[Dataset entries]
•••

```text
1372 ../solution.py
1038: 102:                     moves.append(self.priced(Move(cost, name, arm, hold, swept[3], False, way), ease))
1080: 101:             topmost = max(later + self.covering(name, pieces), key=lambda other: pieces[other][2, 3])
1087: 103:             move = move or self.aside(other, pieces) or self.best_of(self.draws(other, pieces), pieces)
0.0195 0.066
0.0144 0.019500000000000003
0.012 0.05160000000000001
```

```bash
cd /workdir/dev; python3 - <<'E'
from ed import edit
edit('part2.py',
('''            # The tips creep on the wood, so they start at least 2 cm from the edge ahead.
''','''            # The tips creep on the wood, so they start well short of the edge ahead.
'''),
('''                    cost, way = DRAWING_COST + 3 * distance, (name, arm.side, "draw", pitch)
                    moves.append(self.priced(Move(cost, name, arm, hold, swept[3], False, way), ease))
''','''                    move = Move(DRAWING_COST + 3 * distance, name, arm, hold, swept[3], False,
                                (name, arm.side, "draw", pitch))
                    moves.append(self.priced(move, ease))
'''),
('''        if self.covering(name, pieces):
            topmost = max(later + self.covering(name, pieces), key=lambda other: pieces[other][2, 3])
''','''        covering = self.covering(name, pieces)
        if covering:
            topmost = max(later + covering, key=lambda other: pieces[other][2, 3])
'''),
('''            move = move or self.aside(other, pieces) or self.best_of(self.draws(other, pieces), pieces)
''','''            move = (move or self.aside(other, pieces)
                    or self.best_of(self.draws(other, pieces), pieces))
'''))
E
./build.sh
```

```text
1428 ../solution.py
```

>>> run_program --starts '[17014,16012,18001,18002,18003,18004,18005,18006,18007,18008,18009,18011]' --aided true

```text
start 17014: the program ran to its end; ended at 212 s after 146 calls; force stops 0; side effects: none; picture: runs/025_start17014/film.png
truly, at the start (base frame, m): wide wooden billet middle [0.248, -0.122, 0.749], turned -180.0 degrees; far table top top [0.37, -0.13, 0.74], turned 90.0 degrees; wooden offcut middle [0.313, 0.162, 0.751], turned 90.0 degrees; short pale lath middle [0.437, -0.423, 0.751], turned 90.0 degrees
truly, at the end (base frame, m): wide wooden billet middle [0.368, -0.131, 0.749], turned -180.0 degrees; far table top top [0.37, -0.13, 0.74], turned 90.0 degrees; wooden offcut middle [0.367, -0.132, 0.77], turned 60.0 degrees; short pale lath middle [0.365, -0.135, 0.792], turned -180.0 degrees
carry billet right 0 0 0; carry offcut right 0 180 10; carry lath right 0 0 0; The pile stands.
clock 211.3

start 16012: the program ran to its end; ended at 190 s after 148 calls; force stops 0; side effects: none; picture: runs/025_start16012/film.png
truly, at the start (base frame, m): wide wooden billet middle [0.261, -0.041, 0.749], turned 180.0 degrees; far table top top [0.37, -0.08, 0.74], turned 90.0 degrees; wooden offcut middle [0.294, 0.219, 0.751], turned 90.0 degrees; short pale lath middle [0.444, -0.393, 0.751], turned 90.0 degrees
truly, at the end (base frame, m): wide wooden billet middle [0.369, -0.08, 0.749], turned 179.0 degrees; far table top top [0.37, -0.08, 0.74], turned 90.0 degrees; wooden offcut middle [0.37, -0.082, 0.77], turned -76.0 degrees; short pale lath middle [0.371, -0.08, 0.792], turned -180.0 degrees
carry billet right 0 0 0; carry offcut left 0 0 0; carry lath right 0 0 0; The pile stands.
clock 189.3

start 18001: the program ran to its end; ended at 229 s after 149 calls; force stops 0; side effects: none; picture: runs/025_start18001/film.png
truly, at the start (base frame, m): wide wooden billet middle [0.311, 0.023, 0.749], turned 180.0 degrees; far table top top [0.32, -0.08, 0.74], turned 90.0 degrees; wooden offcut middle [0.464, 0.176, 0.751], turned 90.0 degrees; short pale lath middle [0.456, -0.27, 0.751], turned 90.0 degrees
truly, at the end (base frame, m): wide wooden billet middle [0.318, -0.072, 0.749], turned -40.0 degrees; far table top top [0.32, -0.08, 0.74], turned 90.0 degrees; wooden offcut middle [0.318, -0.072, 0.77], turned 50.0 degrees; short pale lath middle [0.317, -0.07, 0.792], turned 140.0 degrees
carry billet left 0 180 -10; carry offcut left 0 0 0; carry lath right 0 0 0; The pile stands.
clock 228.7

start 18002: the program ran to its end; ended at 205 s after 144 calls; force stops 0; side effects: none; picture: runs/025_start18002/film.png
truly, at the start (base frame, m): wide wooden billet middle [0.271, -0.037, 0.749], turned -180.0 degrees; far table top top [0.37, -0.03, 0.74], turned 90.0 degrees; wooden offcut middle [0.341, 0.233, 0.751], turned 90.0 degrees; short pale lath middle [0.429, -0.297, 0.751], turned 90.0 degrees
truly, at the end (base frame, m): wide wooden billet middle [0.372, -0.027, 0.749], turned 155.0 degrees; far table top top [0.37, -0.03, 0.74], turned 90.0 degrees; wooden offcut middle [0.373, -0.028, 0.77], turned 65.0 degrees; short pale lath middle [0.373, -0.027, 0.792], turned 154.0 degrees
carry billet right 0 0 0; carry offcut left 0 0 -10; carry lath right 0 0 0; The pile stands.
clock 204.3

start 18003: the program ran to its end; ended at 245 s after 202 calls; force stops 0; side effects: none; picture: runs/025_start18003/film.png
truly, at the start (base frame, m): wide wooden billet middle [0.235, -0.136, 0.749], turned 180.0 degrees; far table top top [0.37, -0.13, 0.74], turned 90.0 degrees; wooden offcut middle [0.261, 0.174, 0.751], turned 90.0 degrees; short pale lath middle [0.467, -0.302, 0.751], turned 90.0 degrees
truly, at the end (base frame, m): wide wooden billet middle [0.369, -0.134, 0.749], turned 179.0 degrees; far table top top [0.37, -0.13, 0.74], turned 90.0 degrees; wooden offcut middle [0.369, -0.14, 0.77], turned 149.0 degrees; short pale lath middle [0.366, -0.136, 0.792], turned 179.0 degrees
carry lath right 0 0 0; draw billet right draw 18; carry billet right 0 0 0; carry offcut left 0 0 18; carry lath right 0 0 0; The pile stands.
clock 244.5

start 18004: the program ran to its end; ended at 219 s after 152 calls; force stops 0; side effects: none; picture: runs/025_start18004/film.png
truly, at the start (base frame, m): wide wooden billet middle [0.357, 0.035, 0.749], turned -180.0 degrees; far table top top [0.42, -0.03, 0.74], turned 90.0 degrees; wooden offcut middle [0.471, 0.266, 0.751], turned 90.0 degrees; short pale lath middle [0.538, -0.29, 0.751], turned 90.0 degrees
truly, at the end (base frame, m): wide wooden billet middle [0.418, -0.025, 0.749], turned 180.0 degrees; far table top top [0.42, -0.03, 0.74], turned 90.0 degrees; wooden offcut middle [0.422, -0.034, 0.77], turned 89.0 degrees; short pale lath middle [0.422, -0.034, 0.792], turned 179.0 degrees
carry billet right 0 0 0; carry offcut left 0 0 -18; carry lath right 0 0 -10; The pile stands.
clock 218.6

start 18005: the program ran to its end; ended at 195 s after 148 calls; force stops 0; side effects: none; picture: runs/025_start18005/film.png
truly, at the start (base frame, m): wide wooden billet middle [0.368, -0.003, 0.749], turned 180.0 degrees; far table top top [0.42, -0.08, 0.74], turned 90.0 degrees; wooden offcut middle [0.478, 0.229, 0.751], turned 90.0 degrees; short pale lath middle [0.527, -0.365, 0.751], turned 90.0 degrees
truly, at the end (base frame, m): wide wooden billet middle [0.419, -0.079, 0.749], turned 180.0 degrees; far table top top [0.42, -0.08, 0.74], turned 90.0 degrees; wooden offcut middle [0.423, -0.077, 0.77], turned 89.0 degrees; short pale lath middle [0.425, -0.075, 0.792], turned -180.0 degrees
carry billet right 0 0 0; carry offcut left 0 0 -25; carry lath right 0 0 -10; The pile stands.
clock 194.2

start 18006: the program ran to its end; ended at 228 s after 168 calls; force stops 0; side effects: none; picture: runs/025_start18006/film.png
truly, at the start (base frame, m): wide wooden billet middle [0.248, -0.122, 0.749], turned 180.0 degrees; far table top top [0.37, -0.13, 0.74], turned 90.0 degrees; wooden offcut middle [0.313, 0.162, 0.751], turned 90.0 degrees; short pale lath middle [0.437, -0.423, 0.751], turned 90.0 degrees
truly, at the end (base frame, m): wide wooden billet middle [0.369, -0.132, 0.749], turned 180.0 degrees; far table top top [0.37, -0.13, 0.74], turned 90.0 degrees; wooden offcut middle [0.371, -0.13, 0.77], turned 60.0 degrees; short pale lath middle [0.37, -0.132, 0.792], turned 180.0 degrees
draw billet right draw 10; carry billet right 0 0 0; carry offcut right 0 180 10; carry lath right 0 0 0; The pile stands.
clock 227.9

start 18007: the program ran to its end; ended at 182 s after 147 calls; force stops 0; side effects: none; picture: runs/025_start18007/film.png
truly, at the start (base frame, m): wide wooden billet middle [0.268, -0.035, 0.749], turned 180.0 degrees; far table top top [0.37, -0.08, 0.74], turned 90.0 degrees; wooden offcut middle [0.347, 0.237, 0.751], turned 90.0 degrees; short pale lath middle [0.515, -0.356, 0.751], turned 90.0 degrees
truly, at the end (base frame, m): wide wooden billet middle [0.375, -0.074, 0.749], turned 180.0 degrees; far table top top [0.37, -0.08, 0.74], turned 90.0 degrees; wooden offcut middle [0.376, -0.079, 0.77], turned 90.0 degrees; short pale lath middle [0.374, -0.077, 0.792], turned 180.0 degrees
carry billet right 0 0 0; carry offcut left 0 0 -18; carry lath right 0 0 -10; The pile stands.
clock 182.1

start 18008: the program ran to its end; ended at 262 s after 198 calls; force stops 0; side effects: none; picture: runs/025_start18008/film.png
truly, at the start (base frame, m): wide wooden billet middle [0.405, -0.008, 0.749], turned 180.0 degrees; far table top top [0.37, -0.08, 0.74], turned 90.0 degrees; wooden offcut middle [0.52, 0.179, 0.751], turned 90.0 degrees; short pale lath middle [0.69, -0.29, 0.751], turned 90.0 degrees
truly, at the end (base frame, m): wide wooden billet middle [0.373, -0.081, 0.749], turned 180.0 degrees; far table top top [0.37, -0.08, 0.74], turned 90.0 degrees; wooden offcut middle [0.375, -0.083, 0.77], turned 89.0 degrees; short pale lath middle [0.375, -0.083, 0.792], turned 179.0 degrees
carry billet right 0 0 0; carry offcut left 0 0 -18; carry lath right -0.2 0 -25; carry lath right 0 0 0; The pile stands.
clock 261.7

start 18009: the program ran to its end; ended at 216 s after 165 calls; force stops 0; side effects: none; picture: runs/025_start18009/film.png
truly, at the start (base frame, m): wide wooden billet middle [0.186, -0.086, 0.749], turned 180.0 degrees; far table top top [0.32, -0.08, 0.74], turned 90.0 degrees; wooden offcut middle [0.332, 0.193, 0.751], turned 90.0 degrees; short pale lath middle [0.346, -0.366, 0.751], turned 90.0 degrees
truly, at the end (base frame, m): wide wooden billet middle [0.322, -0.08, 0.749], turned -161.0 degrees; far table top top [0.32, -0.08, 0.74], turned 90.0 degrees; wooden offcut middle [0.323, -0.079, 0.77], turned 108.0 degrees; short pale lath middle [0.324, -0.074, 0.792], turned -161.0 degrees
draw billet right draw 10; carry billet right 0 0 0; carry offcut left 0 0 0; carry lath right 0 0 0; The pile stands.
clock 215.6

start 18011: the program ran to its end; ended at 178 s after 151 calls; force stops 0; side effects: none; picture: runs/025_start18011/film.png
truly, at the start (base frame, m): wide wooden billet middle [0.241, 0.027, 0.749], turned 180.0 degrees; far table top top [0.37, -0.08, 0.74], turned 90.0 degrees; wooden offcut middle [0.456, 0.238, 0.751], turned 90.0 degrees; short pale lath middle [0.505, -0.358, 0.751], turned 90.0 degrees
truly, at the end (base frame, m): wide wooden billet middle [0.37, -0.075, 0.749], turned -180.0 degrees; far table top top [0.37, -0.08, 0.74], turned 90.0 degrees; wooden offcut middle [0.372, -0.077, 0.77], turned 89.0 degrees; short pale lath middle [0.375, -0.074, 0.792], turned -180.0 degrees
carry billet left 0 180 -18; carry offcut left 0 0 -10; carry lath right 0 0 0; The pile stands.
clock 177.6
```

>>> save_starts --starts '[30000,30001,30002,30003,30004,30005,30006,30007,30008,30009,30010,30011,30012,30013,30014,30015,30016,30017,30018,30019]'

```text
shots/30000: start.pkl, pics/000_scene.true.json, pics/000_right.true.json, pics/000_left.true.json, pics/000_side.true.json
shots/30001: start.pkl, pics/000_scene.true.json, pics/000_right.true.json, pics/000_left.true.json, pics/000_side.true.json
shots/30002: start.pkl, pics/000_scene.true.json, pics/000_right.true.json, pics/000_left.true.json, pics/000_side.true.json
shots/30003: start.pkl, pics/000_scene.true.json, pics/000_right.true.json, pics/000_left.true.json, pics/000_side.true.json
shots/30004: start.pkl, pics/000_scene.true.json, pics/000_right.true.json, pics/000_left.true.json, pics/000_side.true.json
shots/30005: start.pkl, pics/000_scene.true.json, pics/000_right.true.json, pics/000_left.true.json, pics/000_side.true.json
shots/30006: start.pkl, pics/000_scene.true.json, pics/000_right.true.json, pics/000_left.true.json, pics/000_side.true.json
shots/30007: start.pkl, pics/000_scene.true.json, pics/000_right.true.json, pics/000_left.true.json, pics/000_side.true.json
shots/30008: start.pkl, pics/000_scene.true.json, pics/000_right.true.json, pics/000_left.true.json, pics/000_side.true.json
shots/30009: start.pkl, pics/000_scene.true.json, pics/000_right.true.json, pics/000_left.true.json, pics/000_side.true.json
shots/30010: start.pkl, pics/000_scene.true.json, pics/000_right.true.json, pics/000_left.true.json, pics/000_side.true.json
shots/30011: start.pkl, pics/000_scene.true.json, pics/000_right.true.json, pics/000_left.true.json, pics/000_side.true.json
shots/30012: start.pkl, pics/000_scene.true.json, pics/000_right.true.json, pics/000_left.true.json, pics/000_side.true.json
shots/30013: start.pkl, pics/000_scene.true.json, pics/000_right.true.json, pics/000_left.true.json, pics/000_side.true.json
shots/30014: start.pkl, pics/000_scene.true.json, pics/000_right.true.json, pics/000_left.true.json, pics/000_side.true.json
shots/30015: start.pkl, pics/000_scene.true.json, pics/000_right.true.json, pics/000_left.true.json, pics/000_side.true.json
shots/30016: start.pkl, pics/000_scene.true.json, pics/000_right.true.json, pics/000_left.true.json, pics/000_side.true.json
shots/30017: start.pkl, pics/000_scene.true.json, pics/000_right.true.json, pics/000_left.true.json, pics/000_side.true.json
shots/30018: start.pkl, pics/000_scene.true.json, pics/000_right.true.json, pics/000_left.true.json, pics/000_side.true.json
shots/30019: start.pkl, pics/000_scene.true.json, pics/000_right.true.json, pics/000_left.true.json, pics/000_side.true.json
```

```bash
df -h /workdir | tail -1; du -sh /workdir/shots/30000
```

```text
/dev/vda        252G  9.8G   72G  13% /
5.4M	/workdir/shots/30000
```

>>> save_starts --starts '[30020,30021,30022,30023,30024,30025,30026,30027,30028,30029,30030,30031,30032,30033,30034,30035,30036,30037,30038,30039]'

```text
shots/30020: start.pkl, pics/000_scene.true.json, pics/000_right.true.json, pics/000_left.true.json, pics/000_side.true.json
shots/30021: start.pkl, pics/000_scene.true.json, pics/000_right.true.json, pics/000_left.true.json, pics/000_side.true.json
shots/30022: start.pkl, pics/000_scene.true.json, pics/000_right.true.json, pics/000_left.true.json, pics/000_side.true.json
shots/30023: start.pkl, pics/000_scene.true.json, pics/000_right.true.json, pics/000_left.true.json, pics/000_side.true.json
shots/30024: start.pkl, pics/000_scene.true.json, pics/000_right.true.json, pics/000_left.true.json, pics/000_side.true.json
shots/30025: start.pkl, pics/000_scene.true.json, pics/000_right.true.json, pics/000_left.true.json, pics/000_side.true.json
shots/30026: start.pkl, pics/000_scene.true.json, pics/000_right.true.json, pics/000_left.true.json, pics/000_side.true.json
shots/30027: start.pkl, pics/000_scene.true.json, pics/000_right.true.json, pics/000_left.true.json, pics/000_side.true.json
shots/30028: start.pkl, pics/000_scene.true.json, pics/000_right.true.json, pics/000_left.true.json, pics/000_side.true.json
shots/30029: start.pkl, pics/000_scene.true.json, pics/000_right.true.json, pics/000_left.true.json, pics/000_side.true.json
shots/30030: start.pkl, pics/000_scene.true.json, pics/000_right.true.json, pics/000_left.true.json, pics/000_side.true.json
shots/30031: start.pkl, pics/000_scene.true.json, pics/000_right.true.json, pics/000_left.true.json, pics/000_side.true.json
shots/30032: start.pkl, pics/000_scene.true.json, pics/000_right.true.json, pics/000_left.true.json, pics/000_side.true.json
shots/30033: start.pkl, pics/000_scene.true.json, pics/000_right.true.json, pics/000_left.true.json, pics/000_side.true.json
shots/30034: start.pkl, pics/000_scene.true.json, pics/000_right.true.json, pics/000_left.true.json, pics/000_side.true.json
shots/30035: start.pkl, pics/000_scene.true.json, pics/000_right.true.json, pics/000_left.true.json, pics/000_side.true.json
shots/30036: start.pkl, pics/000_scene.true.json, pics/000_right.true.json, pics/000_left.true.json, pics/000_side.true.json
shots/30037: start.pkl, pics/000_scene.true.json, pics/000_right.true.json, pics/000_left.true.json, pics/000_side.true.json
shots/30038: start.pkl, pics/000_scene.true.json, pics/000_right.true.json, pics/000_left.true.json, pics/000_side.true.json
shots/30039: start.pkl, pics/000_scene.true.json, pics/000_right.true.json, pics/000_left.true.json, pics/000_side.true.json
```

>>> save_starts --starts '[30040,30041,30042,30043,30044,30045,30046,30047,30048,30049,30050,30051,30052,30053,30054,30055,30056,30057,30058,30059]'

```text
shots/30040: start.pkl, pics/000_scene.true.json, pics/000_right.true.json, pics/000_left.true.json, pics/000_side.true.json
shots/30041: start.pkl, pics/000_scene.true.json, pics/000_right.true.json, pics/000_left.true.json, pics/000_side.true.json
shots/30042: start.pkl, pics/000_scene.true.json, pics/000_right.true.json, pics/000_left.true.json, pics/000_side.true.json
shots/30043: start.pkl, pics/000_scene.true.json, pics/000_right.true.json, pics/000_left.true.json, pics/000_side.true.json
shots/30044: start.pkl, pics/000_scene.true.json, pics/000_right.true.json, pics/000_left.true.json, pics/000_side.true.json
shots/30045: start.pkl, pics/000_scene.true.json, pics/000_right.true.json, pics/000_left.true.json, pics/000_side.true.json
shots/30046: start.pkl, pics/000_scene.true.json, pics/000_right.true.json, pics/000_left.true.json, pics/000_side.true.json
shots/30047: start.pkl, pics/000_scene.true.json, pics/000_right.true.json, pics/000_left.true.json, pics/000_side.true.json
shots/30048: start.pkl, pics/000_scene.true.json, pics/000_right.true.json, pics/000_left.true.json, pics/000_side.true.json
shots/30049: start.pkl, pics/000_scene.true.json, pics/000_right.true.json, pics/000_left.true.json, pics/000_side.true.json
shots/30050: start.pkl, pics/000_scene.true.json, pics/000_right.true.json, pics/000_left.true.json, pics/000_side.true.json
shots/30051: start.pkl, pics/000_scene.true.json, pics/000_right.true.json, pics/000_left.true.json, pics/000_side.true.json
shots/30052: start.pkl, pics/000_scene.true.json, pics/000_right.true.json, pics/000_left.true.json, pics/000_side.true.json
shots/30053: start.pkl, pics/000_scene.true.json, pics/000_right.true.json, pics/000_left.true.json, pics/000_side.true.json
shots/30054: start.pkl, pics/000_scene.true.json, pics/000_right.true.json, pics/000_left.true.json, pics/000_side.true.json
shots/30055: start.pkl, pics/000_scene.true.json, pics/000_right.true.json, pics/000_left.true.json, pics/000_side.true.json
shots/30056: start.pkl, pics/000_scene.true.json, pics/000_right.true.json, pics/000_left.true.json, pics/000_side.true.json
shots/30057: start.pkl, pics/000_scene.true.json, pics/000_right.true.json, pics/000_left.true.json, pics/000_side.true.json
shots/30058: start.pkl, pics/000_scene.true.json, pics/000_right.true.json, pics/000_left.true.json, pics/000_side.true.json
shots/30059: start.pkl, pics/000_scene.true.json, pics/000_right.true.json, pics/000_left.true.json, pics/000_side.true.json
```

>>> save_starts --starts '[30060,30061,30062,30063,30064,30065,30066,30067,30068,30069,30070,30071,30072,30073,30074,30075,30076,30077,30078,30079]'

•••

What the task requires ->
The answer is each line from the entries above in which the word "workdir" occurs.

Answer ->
cd /workdir/dev; python3 - <<'E'
df -h /workdir | tail -1; du -sh /workdir/shots/30000
5.4M	/workdir/shots/30000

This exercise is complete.